Engaging in career searches with PathwayManager
In helping students explore possible options after high school, students use PathwayManager during their time at the high school.
By applying PathwayManager through requirements and classes, Souderton Area High School career exploration coordinators and student ambassadors are using PathwayManager to help students explore career fields and their post-secondary options.
Mentorship coordinator Amy Tarlo said that PathwayManager is a program that hosts information for students to use as they explore careers.
“PathwayManager is a resource, and we want to teach kids in high school to utilize your resources,” Tarlo said.
PathwayManager gives students a platform to explore careers and take courses related to those careers.
According to career counselor Michael Darcy, the career exploration department wanted PathwayManager to have students thinking long-term, but they did not want them thinking long-term, meaning they want to see students weighing out their options and planning their futures, but not fixating on one specific plan.
Pathway 360 is a program that lays out this process of career exploration for staff members to follow in the form of graduation requirements.
PathwayManager supports Pathway 360 by displaying the part of the process students need to complete.
“Pathways is about exploring who you want to be,” computer science teacher Michael Olenick said.
Pathway 360’s involvement within the school also allows this exploration to occur outside of in-school courses and organizations.
According to Pathway Ambassador Frances Betancourt, PathwayManager allows students to explore and “experience things that you can’t just [get] in a classroom.”

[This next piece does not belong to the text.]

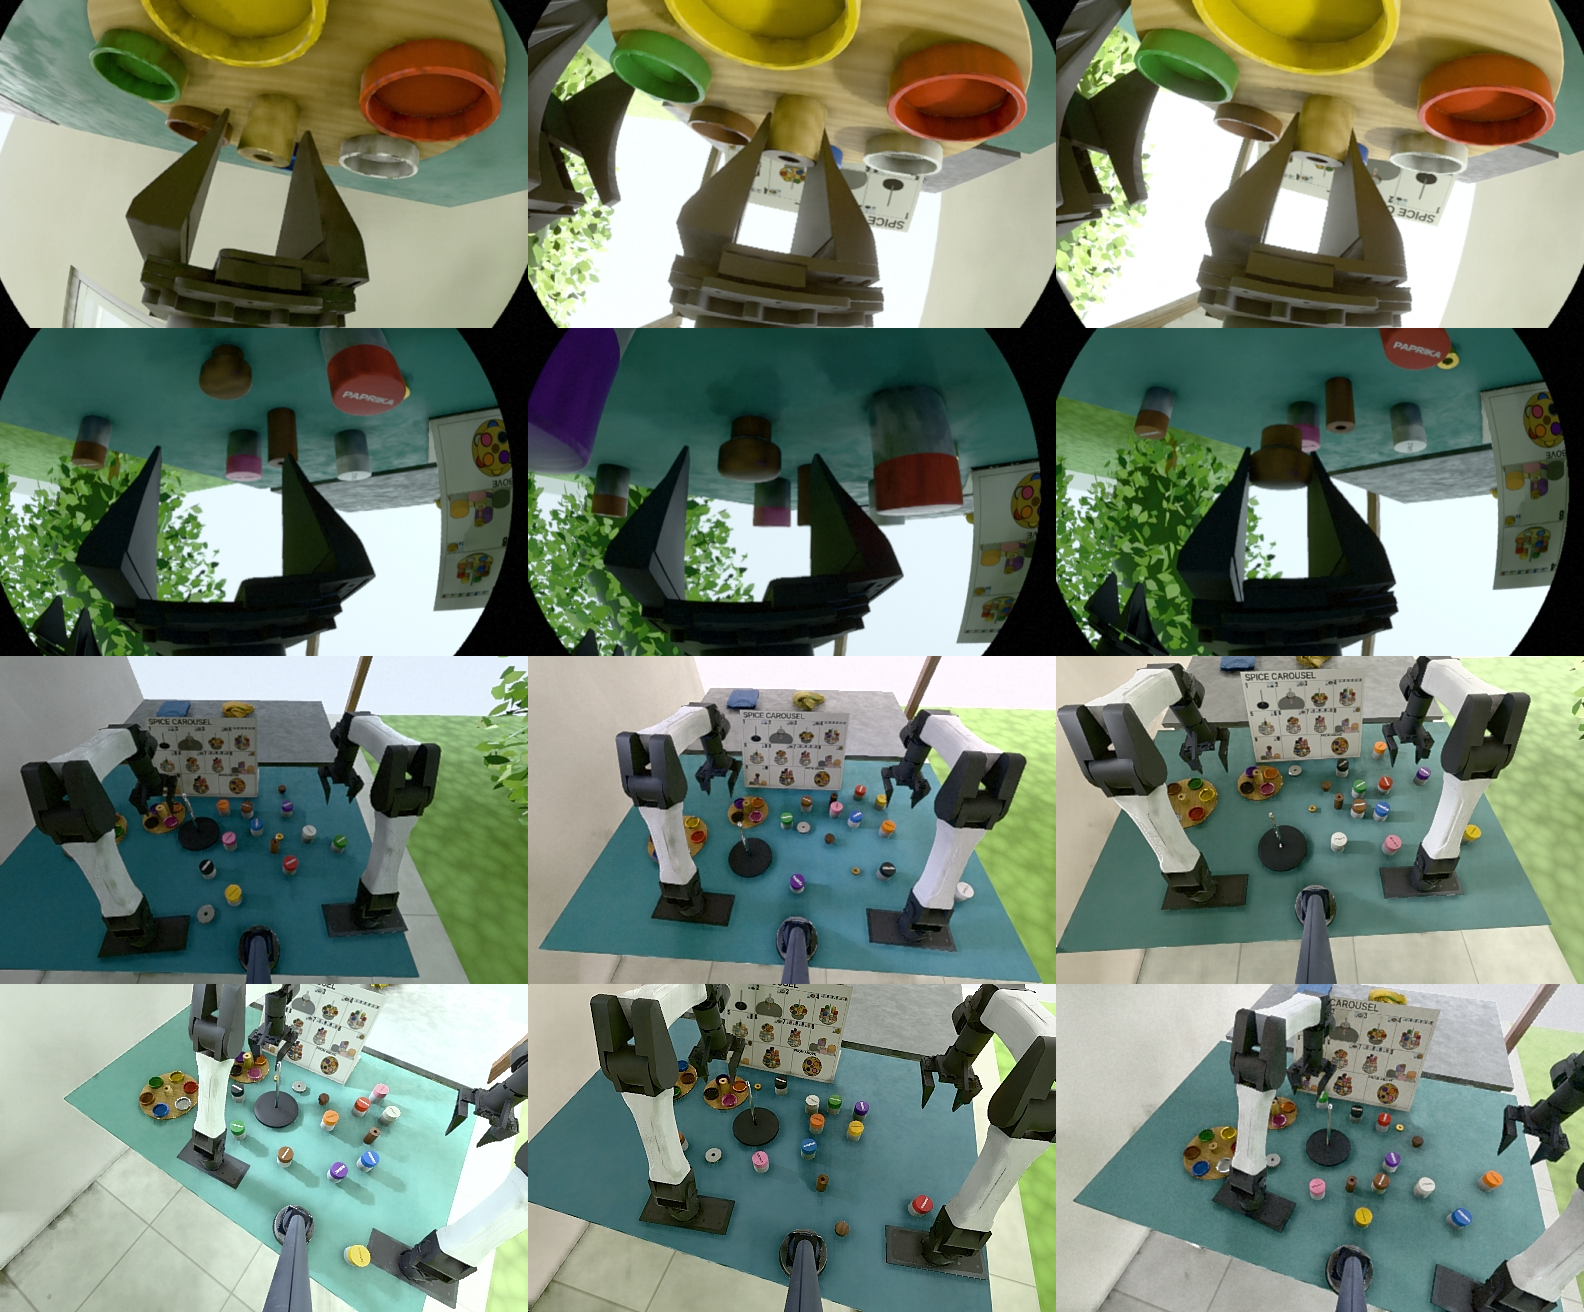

Health and Human Services Pathway coordinator Stuart Marjoram agrees.
Marjoram said that seeing a work field that someone is interested in can assist in determining interests and possible careers in the future.
“The more experience you have outside these walls, the better off you’re [going to] be making the decisions for your future,” Marjoram said.
According to Olenick, PathwayManager’s goal is to help students explore career options in high school because they will be better off in college with an idea of what to do.
“It also connects you more to your courses,” Olenick said.
Tarlo said that PathwayManager assists students by offering them opportunities to learn about possible careers, one opportunity being a mentorship.
“We believe you can’t be what you can’t see, and a mentorship allows a student to see things so they know the possibilities of what they can be,” Tarlo said.
Reflections are also required as an opportunity to learn about post-high school interests.
Marjoram said that these reflections allow students to see what they have an interest in and what they do not.
PathwayManager also allows easy access to student information to allow teachers to discuss student career paths during fifth block periods.
Olenick said that the most important part of PathwayManager from a staff member’s perspective is using this data to support career conversations.
“If I was interested in knowing how many students were in a particular Pathway as a staff member, I can log in and see where everybody is at,” Olenick said.
To understand the program better and complete the requirements on time, there are many methods and recommendations that teachers and students suggest.
According to Darcy, getting a routine of checking the website will help “eliminate hopefully a lot of the confusion when it comes to navigating that system.”
Tarlo said that another way to clear any possible confusion about the website is to talk to fifth block teachers with any questions.
According to Betancourt, students should take advantage of fifth blocks to complete these requirements “because if you put it off, you’re probably not going to end up doing it.”
“PathwayManager is just a great tool to use and we’re looking forward to expanding it,” Darcy said.